Sauf à opter pour le solipsisme, ce qui clôt toute discussion, il faut bien admettre l’existence d’un monde physique hors de la conscience et un objet matériel de la sensibilité ainsi qu’une capacité de la sensibilité à nous communiquer des informations généralement pertinentes. De la réalité, on peut certes douter comme le fait Descartes mais c’est un doute qui doit d’abord nier l’évidence de la chose et nier sa réalité au moment où il la reconnait. Pour douter de la réalité d’une vision et vérifier si elle n’est pas hallucinatoire, il faut la ressentir, il faut qu’elle s’impose. Cela suppose qu’elle ait une réalité. Il ne devrait donc y avoir aucun intérêt à parler d’être du sensible car à première vue, cela n’ajoute rien à sa réalité. Ou du moins l’intérêt n’apparaît que si on considère que du verbe « être » peuvent être tirés deux substantifs : étant et être. Ce ne peut pas être un degré de réalité qui sépare l’être de l’étant puisque comme substantifs du verbe être ils affirment l’un comme l’autre la réalité d’une chose. Le substantif « être » implique seulement plus de permanence que le substantif « étant ». A l’inverse, le substantif « étant » implique plus de présence que le substantif « être », plus de matérialité même. On peut être un « être de raison » mais jamais un « étant de raison ». Les étants sont en général localisés ontologiquement. Ils apparaissent, se transforment éventuellement en d’autres étants ou disparaissent. Un étant est une chose singulière et peut être distingué d’autres choses singulières par son nom. On peut le définir en le situant par rapport aux autres choses. Tandis qu’un être n’a pas de localisation, il persiste dans son être. Il a une essence c’est-à-dire une nature permanente et toujours fondamentalement la même ou au moins une forme accomplie vers laquelle il tend. Il a en lui une espèce de nécessité métaphysique qu’il réalise ou qu’il dévoile (dans ce domaine l’imagination métaphysique est sans borne). Quoi qu’il en soit, l’emploi du substantif « être » implique logiquement une approche essentialiste et par conséquent idéaliste puisqu’elle suppose de réduire une chose à une essence. On sait d’ailleurs qu’avec Hegel, le summum de la philosophie idéaliste et en même temps le summum de l’essentialisme.

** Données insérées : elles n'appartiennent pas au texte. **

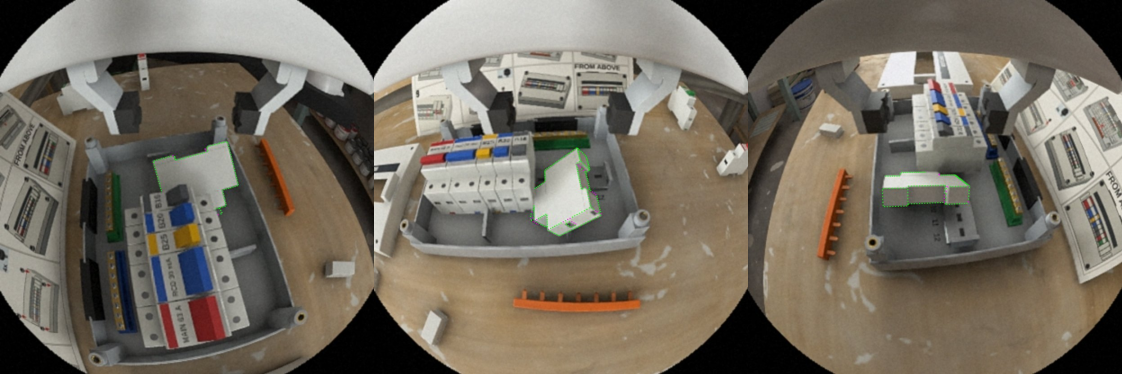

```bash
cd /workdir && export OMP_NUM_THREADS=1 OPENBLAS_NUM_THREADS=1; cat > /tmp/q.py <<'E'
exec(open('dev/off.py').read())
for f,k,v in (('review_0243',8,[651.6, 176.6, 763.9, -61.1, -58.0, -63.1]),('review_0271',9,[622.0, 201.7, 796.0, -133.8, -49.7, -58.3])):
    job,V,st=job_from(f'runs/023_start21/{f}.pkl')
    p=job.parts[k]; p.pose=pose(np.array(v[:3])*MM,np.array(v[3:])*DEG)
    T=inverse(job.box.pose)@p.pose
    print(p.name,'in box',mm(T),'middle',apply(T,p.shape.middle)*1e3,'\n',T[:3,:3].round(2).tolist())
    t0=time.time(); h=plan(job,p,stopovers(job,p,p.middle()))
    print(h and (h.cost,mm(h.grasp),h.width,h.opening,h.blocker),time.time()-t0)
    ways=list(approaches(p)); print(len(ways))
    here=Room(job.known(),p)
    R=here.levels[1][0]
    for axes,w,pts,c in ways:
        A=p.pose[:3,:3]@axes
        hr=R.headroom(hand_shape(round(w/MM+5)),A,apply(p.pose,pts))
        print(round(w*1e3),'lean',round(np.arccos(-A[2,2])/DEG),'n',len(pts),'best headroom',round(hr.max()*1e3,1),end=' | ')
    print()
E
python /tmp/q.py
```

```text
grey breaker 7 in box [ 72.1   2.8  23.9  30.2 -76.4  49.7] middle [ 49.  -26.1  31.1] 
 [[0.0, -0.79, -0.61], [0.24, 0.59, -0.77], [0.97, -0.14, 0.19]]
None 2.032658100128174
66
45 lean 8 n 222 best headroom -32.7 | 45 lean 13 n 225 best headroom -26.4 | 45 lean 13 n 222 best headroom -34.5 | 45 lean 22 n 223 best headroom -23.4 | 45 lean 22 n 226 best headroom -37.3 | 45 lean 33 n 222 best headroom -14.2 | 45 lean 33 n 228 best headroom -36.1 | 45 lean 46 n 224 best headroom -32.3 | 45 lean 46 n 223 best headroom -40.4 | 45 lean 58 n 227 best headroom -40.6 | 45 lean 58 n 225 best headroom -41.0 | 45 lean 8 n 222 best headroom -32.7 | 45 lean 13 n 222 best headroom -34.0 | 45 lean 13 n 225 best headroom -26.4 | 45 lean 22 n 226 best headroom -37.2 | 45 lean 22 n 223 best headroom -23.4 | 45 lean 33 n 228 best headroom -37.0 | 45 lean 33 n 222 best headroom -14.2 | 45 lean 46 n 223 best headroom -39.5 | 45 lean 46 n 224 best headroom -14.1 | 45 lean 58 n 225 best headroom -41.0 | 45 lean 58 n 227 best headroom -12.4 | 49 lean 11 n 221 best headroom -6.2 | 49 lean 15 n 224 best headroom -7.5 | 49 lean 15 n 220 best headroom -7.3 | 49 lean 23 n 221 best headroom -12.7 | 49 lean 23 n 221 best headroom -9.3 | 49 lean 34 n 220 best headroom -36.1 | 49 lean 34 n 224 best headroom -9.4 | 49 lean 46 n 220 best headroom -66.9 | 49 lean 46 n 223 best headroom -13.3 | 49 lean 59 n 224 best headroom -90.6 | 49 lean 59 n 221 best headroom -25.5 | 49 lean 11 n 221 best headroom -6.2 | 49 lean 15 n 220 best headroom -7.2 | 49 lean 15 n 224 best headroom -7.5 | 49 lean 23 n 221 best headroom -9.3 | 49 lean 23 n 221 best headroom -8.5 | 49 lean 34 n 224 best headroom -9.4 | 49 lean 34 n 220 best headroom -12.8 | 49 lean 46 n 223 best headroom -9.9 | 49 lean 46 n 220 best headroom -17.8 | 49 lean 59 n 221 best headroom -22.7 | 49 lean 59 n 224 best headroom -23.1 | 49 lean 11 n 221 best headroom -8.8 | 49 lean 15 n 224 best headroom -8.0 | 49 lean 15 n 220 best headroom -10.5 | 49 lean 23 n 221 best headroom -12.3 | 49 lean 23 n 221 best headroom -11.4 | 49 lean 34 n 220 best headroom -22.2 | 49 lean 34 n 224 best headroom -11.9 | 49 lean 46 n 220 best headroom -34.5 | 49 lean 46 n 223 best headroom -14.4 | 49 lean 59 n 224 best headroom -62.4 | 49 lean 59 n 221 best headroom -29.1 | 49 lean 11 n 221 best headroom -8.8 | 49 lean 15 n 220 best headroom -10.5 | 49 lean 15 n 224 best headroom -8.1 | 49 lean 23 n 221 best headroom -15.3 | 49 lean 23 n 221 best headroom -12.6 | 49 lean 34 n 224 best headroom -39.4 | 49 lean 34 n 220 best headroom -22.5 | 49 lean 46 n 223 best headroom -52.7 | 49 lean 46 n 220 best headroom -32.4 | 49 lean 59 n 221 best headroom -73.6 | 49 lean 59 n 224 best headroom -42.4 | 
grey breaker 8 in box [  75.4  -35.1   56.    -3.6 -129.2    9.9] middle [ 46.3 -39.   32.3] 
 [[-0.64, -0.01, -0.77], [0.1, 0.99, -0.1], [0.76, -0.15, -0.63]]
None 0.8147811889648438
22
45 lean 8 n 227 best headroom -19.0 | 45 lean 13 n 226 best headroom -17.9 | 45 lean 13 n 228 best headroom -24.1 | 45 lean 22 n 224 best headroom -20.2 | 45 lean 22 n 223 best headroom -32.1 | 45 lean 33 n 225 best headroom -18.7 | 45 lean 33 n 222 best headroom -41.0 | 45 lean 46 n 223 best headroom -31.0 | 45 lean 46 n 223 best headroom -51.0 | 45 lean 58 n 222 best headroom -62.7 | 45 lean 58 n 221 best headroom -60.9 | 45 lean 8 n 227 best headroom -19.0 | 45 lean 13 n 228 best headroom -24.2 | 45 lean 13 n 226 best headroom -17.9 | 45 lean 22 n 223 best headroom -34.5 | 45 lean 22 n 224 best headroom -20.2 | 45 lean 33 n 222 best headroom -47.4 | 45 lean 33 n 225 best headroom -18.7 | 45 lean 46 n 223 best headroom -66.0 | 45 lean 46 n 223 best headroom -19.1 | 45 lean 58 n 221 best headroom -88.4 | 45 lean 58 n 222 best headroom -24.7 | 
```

image 2Pour que le sensible, qui est « étant » par excellence, qui n’est rien d’autre qu’étant, soit accompagné du substantif « être », il faut lui faire subir une opération déréalisation. Il faut le saisir, non pas sans sa réalité, mais dans ce qui permet de rendre compte de sa réalité. L’être du sensible c’est alors ce qui fait que le sensible émerge de l’insensible. C’est certainement ce que veut dire Gilles Deleuze quand il évoque « l’existence paradoxale d’un « quelque chose » qui, à la fois ne peut pas être senti (du point de vue de l’exercice empirique) et ne peut être que senti (du point de vue de l’exercice transcendant) ». Ce qui n’éclaircit pas du tout le mystère mais l’approfondit irrémédiablement puisque, pour comprendre ce qu’est l’être du sensible, il faut comprendre ce que peut bien être « l’exercice transcendant » de la sensibilité. (Le texte ne précise pas « de la sensibilité » mais on suppose que c’est de cela qu’il s’agit car on ne voit pas de quoi d’autre il pourrait s’agir). Comme nous sommes clairement dans un contexte Kantien, il faut comprendre qu’il s’agit d’un au-delà de l’expérience possible ou peut-être d’une condition de possibilité de l’expérience sensible qui en serait cependant constitutive. Il s’agit donc de parler d’un « quelque chose », d’un indéterminé donc, qui est trop ténu pour être accessible à la sensibilité mais dont la nature est pourtant telle qu’il est destiné à être senti. Il ne s’agit pas d’un « être de raison » c’est-à-dire d’une chose qui se donne à l’intellect et non aux sens puisque nous sommes dans l’ordre de la sensibilité. Il s’agit de quelque chose qui s’échappe quand on veut le saisir. Que peut bien être cet insaisissable ? Il y a évidemment une multitude de choses que nos sens ne perçoivent pas mais dont nous pouvons vérifier la présence par nos instruments. Notre œil ne les voit pas mais nous pouvons les voir au microscope par exemple ou par d’autres instruments plus puissants encore. Dans ce domaine, les limites reculent avec le progrès de sciences. S’il s’agissait de cela, Engels aurait eu parfaitement raison d’opposer à Kant les progrès de la chimie qui font disparaître le noumène c’est-à-dire ce qui avait été réputé inconnaissable.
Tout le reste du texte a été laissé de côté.